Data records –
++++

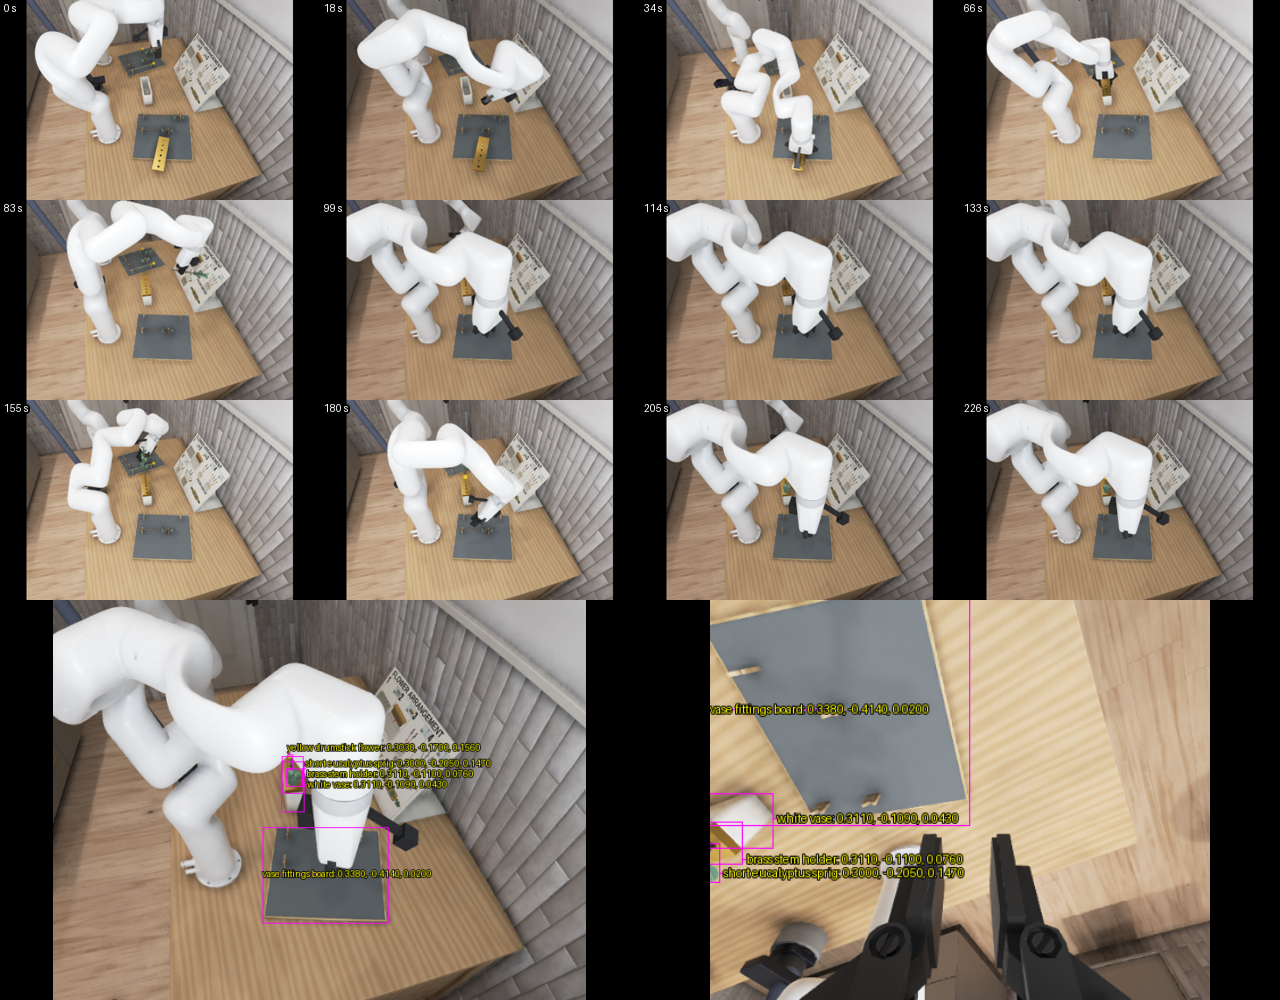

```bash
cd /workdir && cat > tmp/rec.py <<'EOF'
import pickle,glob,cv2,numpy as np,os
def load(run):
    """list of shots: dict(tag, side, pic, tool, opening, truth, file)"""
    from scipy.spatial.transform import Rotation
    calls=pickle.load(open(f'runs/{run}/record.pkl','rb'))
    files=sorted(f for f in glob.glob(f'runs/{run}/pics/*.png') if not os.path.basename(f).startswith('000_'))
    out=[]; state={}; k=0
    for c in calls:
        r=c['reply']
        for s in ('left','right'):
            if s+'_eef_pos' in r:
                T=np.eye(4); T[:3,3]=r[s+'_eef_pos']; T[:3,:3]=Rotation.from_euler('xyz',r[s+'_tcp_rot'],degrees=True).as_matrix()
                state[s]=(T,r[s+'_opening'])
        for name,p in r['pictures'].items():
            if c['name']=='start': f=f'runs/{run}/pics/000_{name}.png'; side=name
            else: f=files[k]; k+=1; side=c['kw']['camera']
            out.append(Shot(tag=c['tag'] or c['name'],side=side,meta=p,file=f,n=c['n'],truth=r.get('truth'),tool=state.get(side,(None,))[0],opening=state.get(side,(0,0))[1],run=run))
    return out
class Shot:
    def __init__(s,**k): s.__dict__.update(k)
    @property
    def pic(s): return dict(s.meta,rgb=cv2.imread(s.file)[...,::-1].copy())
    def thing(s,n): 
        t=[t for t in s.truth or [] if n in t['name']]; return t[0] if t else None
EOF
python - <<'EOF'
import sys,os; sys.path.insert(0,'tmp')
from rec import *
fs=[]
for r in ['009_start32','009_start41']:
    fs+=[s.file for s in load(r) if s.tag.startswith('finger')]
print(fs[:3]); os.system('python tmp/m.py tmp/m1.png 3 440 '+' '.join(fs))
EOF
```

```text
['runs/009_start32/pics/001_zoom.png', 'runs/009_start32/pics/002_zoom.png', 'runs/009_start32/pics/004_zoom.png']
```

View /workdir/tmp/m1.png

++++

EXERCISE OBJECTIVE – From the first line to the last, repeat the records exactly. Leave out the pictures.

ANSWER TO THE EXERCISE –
```bash
cd /workdir && cat > tmp/rec.py <<'EOF'
import pickle,glob,cv2,numpy as np,os
def load(run):
    """list of shots: dict(tag, side, pic, tool, opening, truth, file)"""
    from scipy.spatial.transform import Rotation
    calls=pickle.load(open(f'runs/{run}/record.pkl','rb'))
    files=sorted(f for f in glob.glob(f'runs/{run}/pics/*.png') if not os.path.basename(f).startswith('000_'))
    out=[]; state={}; k=0
    for c in calls:
        r=c['reply']
        for s in ('left','right'):
            if s+'_eef_pos' in r:
                T=np.eye(4); T[:3,3]=r[s+'_eef_pos']; T[:3,:3]=Rotation.from_euler('xyz',r[s+'_tcp_rot'],degrees=True).as_matrix()
                state[s]=(T,r[s+'_opening'])
        for name,p in r['pictures'].items():
            if c['name']=='start': f=f'runs/{run}/pics/000_{name}.png'; side=name
            else: f=files[k]; k+=1; side=c['kw']['camera']
            out.append(Shot(tag=c['tag'] or c['name'],side=side,meta=p,file=f,n=c['n'],truth=r.get('truth'),tool=state.get(side,(None,))[0],opening=state.get(side,(0,0))[1],run=run))
    return out
class Shot:
    def __init__(s,**k): s.__dict__.update(k)
    @property
    def pic(s): return dict(s.meta,rgb=cv2.imread(s.file)[...,::-1].copy())
    def thing(s,n): 
        t=[t for t in s.truth or [] if n in t['name']]; return t[0] if t else None
EOF
python - <<'EOF'
import sys,os; sys.path.insert(0,'tmp')
from rec import *
fs=[]
for r in ['009_start32','009_start41']:
    fs+=[s.file for s in load(r) if s.tag.startswith('finger')]
print(fs[:3]); os.system('python tmp/m.py tmp/m1.png 3 440 '+' '.join(fs))
EOF
```

```text
['runs/009_start32/pics/001_zoom.png', 'runs/009_start32/pics/002_zoom.png', 'runs/009_start32/pics/004_zoom.png']
```

View /workdir/tmp/m1.png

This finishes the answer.